Cold versions of the Starbucks caramel macchiato and caramel brulée latte

The Starbucks caramel macchiato and the caramel brulée latte do have something in common when it comes to changing the presentation from hot to cold. Both of the caramel-based showcase beverages are served hot and creamy in their original incarnations — but both are equally tasty when ordered cold. 

An iced caramel macchiato in the 16-ounce size comes with exactly the same ingredients in the same quantities as its hot counterpart, which include the 2% milk, full-bodied signature espresso shots, vanilla-flavored milk, and caramel toppings. But it also gets an infusion of ice, which can be a smaller or greater amount, per request. Pretty much the same goes for the iced caramel brulée latte. The ingredient quantities are equal to its cold version, and it still gets the coveted caramel brulée sauce, whipped cream, and crunchy bits of brulée sprinkles. It stands out over the macchiato in that it's also available in a blended Frappuccino cold beverage. 

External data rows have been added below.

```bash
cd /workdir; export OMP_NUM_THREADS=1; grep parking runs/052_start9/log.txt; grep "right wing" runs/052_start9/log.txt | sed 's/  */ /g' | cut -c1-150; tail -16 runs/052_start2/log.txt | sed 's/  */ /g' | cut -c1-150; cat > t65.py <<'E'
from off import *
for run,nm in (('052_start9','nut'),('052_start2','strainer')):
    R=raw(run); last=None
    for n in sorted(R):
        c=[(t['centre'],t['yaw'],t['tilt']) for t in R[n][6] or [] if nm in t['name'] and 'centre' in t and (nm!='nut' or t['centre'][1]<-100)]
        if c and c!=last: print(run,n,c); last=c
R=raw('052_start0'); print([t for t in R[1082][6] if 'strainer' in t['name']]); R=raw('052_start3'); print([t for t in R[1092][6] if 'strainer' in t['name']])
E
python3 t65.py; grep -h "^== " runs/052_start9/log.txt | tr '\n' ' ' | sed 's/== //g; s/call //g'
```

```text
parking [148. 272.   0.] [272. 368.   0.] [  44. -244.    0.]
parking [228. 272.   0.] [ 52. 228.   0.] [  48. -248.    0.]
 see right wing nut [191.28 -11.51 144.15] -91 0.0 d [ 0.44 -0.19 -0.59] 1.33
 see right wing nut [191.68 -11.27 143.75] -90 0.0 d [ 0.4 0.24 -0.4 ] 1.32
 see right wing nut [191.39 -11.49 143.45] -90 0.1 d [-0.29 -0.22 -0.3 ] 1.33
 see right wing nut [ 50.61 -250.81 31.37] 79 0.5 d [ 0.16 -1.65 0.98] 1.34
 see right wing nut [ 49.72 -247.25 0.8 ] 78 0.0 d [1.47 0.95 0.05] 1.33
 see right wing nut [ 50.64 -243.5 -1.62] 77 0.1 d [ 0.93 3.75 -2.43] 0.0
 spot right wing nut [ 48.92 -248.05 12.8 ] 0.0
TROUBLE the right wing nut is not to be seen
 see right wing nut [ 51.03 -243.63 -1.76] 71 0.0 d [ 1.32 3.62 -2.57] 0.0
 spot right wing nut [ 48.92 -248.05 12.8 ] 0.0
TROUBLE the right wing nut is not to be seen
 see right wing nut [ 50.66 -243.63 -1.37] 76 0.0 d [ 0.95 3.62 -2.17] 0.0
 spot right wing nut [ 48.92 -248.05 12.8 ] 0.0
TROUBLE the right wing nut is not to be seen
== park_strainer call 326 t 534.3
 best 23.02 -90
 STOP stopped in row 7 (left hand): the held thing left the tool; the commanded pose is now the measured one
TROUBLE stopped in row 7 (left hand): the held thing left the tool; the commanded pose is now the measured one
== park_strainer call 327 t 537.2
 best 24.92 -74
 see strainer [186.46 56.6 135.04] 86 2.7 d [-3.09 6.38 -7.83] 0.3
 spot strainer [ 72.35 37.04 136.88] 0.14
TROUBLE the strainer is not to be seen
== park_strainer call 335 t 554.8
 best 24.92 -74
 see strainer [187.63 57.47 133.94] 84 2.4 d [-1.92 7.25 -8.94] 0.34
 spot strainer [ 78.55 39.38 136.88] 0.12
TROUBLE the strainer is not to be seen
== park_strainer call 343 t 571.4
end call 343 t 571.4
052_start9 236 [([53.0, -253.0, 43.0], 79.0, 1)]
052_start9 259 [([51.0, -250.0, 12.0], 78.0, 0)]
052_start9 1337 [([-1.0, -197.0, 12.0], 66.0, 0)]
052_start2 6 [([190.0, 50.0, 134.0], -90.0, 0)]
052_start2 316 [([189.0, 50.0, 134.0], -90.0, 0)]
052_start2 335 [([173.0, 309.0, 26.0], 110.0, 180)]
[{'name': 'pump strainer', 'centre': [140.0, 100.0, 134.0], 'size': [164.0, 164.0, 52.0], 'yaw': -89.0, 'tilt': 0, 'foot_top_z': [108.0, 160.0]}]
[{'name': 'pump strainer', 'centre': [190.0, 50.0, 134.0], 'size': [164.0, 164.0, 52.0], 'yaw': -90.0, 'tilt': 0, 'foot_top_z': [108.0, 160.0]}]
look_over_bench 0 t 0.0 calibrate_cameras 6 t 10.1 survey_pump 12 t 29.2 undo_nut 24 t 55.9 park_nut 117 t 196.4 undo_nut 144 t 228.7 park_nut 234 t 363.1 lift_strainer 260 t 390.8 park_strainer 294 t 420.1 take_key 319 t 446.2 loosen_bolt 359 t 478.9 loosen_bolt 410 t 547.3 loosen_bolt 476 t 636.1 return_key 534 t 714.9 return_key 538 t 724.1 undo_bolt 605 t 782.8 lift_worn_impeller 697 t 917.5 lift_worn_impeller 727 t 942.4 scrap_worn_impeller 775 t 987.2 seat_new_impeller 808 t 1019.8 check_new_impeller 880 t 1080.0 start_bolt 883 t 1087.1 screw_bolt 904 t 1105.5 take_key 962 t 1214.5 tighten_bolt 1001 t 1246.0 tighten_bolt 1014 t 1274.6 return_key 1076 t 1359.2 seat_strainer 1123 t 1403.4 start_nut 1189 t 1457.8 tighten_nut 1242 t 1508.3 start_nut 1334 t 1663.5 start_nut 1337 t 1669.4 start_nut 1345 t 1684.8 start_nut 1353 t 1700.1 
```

As for the cost of these iced versions compared to the hot beverages, both the iced caramel macchiato and the iced caramel brulée latte are priced just 20 cents higher than the original hot drinks. That puts them at $5.65 and $5.95, respectively. 

Starbucks' caramel brulée latte is a seasonal offering

The final difference between the two caramel Starbucks drinks is that, unlike the caramel macchiato, the caramel brulée latte is a seasonal drink. It generally returns annually at the beginning of November, along with other seasonal offerings such as the holiday red cups tradition, peppermint mochas, and chestnut praline lattes. That means you can't enjoy this drink year-round like you can the caramel macchiato. 

Many copycat recipes exist for Starbucks caramel brulée latte, but unfortunately, they don't include the inimitable Starbucks brand of caramel brulée sauce. That sauce was available for purchase through the company in 2016, and perhaps other years, in a kit that included a Christmas blend of espresso coffee. Starbucks Stories & News provided recipe suggestions for how to use it in at-home coffee brulée beverages, including a boozy caramel brulée cafe au lait, iced caramel brulée latte, and caramel brulée coffee shake. 

Though the caramel sauce and sprinkle bits are no longer sold by Starbucks, there's a sliver of hope for making a home version of the caramel brulée latte. It comes in the form of crème brûlée Starbucks K-cups for Keurig coffee machines. The cups state rich and custardy notes in ground Arabica coffee.